27 of 339 comments (clear)

  1. No ice on the moon??? by Anonymous Coward · · Score: 3, Funny

    Can we put Vanilla Ice there?

  2. Time for plan B by tekiegreg · · Score: 3, Interesting

    Granted there is no water on the moon, we'll have to bring it there ourselves I guess, presumably we're either importing from Earth, or how about nudging a comet towards the moon once the technology is feasible? As long as your aim is good (for the love of god don't miss and hit Earth), we could have a large supply of water available for long term moon usage indefinitely (when we run out, just nudge another comet, but control the landing of the comet if there's already people there).

    --
    ...in bed
    1. Re:Time for plan B by HarveyBirdman · · Score: 5, Informative
      Also Earth is pretty much a sealed ecosystem

      Say WHAT?

      (although we get tonnes of stuff from space every day)...

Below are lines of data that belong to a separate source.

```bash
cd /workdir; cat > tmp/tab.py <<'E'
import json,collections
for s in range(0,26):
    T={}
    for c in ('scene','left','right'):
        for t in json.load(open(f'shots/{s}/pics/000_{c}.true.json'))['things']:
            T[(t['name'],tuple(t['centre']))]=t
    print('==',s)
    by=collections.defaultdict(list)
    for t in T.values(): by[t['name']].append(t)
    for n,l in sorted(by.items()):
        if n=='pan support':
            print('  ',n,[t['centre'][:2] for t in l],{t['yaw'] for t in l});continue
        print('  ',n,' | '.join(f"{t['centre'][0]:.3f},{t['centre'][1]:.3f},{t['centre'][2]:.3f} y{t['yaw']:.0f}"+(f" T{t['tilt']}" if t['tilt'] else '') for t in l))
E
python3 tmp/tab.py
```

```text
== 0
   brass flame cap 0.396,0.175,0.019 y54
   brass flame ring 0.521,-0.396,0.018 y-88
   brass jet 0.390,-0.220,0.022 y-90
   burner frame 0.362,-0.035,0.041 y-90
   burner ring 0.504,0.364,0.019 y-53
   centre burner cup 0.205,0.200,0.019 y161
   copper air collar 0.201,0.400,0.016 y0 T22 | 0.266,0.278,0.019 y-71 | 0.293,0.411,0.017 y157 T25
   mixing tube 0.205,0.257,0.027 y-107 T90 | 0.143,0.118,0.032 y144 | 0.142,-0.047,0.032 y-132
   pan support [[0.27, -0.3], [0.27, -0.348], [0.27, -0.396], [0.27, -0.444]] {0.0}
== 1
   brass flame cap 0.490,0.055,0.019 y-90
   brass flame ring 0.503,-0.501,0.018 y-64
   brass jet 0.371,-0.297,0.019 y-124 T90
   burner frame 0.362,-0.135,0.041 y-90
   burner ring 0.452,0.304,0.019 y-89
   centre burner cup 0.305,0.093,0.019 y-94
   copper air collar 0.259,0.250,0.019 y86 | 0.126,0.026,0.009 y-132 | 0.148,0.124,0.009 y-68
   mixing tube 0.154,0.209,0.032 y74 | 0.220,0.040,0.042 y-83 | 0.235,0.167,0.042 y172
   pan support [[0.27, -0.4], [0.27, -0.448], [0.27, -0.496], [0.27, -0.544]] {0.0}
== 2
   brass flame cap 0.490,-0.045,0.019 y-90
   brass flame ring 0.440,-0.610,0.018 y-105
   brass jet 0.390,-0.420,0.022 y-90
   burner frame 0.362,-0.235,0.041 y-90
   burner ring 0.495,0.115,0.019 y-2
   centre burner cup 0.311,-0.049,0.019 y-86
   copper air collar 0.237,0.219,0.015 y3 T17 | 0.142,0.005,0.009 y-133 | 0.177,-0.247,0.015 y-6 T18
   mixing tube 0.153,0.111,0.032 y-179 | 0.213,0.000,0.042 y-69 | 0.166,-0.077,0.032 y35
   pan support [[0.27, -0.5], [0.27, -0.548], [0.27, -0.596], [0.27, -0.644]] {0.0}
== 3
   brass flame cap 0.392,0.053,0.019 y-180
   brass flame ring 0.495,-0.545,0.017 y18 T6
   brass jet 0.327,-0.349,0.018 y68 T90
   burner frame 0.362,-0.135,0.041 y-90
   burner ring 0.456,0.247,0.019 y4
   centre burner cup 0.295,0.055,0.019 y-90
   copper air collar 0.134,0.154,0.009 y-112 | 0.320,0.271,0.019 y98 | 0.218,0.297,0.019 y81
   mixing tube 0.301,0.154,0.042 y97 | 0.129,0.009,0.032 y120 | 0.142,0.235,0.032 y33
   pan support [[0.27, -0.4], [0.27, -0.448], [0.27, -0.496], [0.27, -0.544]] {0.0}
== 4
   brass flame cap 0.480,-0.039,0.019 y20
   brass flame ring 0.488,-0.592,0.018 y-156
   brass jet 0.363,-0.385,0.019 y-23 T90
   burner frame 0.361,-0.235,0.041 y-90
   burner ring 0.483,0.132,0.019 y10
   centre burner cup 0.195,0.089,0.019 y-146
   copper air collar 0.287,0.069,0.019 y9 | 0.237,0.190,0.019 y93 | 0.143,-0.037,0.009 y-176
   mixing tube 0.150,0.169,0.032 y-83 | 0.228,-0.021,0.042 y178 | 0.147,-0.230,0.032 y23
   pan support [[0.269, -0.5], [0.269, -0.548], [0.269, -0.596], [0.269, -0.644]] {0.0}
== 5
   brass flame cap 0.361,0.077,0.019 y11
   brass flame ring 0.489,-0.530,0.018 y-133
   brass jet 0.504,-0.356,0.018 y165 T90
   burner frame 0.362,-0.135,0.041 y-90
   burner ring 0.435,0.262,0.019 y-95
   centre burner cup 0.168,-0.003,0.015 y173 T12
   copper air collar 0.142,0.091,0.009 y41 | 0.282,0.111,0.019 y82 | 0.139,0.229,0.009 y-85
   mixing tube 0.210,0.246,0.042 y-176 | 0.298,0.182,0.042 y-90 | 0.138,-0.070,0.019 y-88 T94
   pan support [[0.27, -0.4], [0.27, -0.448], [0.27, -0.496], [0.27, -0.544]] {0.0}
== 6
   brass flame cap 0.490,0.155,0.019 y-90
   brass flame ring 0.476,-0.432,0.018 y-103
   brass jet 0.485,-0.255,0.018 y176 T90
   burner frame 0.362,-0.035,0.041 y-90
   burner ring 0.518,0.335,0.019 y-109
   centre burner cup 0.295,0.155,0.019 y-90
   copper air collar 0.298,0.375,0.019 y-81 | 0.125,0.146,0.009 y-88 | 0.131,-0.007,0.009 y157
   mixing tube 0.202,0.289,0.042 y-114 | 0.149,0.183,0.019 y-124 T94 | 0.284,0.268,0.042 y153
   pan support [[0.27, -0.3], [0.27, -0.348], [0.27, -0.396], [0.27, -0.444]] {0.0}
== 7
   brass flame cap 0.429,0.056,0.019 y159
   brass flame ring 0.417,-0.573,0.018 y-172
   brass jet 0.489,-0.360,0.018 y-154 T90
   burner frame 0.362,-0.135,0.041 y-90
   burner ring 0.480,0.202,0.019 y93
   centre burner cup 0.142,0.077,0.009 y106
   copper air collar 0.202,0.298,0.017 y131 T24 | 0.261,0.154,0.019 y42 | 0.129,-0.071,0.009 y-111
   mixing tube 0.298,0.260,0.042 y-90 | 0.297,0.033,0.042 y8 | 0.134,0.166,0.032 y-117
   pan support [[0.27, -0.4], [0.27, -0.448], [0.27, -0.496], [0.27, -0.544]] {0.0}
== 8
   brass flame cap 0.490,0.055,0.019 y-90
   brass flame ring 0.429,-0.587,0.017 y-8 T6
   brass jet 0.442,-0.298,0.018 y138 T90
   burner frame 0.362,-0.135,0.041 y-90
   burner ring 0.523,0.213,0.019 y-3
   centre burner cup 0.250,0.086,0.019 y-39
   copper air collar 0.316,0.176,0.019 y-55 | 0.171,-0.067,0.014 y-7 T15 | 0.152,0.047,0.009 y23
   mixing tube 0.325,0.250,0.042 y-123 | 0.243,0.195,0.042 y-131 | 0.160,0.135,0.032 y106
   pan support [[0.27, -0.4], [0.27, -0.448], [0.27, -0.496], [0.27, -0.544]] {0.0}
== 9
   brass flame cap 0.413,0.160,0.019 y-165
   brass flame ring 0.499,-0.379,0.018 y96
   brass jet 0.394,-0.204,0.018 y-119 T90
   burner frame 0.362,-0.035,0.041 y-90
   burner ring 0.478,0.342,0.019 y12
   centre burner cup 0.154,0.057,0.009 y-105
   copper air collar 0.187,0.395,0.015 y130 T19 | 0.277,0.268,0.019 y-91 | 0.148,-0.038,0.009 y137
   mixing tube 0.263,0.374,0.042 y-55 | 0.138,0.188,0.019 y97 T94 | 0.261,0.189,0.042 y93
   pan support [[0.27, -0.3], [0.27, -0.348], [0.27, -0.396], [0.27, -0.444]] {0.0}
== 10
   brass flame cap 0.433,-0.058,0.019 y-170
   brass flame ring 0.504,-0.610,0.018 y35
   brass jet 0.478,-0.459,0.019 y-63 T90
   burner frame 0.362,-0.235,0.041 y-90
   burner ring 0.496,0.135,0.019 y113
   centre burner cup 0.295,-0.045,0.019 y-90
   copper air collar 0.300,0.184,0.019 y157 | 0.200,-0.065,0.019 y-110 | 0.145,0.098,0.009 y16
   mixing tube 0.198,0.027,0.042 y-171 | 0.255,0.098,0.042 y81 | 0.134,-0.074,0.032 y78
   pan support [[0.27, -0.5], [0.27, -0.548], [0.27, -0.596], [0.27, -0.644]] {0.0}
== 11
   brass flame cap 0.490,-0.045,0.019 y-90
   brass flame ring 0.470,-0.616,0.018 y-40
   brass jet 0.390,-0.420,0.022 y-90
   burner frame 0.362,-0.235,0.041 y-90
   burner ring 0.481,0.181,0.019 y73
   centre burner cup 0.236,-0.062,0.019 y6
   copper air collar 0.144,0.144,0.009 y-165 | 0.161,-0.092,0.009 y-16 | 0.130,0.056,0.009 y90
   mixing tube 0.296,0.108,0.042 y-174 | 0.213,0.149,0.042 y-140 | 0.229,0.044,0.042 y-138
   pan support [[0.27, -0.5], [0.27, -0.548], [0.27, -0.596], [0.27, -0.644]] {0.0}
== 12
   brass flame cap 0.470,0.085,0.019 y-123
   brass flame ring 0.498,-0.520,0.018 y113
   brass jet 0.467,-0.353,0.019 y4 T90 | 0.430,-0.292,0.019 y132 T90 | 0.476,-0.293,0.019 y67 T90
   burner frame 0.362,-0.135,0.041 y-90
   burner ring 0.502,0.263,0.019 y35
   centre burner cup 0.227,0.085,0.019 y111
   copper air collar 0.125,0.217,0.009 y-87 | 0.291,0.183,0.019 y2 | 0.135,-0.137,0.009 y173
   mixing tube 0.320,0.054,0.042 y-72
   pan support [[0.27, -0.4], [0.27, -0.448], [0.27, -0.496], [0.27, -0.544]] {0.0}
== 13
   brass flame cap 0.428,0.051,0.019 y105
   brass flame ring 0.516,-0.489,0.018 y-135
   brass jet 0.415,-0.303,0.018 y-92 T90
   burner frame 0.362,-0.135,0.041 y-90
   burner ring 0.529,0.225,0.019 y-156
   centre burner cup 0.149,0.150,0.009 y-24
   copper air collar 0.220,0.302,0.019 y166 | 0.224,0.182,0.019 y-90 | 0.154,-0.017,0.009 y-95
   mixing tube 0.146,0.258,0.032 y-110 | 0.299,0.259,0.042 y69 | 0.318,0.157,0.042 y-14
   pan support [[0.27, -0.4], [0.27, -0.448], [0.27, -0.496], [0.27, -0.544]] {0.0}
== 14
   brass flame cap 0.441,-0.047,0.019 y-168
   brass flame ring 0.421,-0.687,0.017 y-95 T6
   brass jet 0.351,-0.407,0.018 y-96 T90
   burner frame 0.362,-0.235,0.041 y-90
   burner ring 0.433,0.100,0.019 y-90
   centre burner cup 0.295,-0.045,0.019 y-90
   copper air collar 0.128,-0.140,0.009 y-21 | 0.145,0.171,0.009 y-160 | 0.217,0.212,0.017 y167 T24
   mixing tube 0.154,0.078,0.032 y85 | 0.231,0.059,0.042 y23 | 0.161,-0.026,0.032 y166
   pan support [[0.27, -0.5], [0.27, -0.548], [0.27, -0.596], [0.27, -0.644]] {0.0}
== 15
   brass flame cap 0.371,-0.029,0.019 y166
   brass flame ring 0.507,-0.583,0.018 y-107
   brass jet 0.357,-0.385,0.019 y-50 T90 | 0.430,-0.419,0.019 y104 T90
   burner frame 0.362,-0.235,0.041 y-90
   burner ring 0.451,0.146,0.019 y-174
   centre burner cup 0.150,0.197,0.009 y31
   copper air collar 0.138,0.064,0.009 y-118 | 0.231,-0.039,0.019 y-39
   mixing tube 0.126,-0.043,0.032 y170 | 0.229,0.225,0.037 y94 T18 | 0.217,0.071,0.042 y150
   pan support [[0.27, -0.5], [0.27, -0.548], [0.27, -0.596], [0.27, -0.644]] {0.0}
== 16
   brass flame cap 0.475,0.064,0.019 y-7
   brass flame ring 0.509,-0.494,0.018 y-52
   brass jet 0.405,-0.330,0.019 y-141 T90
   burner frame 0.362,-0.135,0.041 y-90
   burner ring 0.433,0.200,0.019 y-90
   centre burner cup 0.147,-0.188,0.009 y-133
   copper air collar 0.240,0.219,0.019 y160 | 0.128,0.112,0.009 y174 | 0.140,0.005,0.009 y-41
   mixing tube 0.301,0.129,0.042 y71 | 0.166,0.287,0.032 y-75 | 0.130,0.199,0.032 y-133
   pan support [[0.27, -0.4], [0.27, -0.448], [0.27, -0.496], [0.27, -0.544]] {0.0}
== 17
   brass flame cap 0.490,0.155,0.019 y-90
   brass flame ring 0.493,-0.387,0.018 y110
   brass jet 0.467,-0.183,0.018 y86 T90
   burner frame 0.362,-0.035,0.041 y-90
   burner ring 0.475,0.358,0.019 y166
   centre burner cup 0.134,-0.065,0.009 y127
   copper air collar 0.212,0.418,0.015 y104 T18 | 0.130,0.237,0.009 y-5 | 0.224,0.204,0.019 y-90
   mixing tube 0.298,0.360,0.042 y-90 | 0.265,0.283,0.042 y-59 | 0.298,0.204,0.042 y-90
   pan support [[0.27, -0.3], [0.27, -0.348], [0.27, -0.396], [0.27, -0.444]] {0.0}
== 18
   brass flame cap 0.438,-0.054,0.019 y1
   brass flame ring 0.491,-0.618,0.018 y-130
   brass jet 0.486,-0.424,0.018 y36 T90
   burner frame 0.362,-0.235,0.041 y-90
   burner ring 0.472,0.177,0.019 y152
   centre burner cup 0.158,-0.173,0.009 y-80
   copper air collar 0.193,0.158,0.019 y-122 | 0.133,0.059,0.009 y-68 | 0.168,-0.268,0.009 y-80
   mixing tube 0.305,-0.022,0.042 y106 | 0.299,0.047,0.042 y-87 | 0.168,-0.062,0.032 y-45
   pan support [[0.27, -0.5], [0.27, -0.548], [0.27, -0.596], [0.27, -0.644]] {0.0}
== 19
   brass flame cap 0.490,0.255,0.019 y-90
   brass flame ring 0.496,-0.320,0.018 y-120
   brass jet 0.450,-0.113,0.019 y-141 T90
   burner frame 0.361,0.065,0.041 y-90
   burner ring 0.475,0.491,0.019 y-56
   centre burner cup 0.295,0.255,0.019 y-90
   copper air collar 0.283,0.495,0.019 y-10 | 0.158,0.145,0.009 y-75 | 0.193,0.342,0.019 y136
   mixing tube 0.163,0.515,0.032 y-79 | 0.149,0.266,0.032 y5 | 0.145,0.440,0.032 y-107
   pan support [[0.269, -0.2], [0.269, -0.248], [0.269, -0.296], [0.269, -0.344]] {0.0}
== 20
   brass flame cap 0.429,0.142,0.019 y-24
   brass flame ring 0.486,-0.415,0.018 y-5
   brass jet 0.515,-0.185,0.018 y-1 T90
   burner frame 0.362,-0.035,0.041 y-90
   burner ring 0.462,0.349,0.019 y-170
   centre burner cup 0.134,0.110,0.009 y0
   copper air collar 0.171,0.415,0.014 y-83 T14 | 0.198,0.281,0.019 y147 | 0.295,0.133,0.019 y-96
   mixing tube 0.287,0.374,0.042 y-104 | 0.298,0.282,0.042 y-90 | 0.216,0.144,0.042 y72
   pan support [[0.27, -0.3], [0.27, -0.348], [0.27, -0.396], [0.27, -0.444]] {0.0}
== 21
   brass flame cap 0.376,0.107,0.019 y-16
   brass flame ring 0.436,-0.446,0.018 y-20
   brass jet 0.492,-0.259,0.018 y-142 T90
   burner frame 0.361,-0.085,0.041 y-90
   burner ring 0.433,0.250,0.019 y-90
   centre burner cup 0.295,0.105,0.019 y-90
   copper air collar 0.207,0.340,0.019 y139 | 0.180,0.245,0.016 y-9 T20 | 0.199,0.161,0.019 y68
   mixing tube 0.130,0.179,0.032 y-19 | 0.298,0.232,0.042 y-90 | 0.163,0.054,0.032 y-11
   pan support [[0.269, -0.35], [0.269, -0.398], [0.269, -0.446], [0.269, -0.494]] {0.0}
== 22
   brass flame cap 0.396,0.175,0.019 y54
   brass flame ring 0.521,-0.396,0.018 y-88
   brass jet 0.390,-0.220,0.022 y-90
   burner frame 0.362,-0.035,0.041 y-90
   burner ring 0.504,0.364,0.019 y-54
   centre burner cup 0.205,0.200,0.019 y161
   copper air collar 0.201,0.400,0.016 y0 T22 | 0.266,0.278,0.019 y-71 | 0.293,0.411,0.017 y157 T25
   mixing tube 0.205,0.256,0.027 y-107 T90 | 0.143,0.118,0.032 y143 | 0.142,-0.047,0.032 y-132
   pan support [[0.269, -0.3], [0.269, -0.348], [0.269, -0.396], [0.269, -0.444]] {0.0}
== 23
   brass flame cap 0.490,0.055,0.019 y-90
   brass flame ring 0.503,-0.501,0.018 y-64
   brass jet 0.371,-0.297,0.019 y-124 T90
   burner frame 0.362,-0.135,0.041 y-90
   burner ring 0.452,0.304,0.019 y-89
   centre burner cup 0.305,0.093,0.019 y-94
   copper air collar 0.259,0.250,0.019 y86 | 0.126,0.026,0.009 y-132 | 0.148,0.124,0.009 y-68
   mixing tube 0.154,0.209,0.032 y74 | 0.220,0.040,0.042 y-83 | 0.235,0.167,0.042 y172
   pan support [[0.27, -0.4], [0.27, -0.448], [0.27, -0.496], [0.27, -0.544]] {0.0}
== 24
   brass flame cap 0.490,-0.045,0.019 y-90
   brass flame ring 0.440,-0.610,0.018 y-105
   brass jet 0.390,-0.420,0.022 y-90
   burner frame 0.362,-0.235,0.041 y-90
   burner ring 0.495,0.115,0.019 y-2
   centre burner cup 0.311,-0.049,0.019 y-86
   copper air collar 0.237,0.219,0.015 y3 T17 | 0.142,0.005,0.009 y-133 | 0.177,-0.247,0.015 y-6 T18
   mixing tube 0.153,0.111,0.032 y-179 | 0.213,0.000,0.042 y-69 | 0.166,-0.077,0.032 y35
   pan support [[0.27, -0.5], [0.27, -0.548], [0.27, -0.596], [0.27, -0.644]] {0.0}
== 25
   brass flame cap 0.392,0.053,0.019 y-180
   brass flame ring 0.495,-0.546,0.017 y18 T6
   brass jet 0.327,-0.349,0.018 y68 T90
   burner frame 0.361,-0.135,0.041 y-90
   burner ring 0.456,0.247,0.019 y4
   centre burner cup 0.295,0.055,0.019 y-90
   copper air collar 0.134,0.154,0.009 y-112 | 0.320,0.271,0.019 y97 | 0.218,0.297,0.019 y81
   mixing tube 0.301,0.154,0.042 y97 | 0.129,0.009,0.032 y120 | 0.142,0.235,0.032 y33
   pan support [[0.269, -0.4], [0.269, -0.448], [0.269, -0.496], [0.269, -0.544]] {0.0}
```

      Yeah, like, uh, sunlight?

      You know... that bright stuff without which 99.9% of this ecosystem could not exist?

      --
      --- Ban humanity.
  3. Shoot. by grub · · Score: 5, Funny


    That means no brewery on the moon. So much for my dreams of being a drunken astronaut.

    --
    Trolling is a art,
    1. Re:Shoot. by SirLantos · · Score: 5, Funny

      You could always join the Russian space program.

      --
      The flying hamster of DOOM rains coconuts on your pitiful city.
  4. Out of ice by Anonymous Coward · · Score: 3, Funny

    Right, no ice for beer on the moon, everyone off to mars...

  5. No polar ice on Earth, either, by Tex+Bravado · · Score: 4, Funny

    before long :-)

  6. An outrage! by DarkHand · · Score: 4, Funny

    This means that my great grand childrens' lunar snow cones bought at LunarDisney(tm) will cost 10 times as much! We shouldn't stand for this highway robbery!

  7. This guy is everywhere! by fitten · · Score: 4, Funny

    Team leader Bruce Campbell

    Did he vanquish the Mooninites, too?

  8. Re:Make up your minds... by jgabby · · Score: 4, Interesting

    Skiing on the moon would be no fun at all....no wind blowing in your face, a very slow speed...perhaps the only enjoyable thing would be ski jumps with REALLY long slopes to build up speed, then jump over a canyon or something.

  9. Aw, crap by Saint+Aardvark · · Score: 3, Funny

    Now I'll never be able to unload www.luxury-moon-ice-cubes.com.

  10. Little Off Topic by pvt_medic · · Score: 3, Interesting

    I was just surfing the web and came across this Nova article about one of the possible theories over the creation of the moon. Its says that the moon is a result of a asteroid crashing into the earth and was formed by the pieces that were blasted off the earth. Here is a video animation they have on it.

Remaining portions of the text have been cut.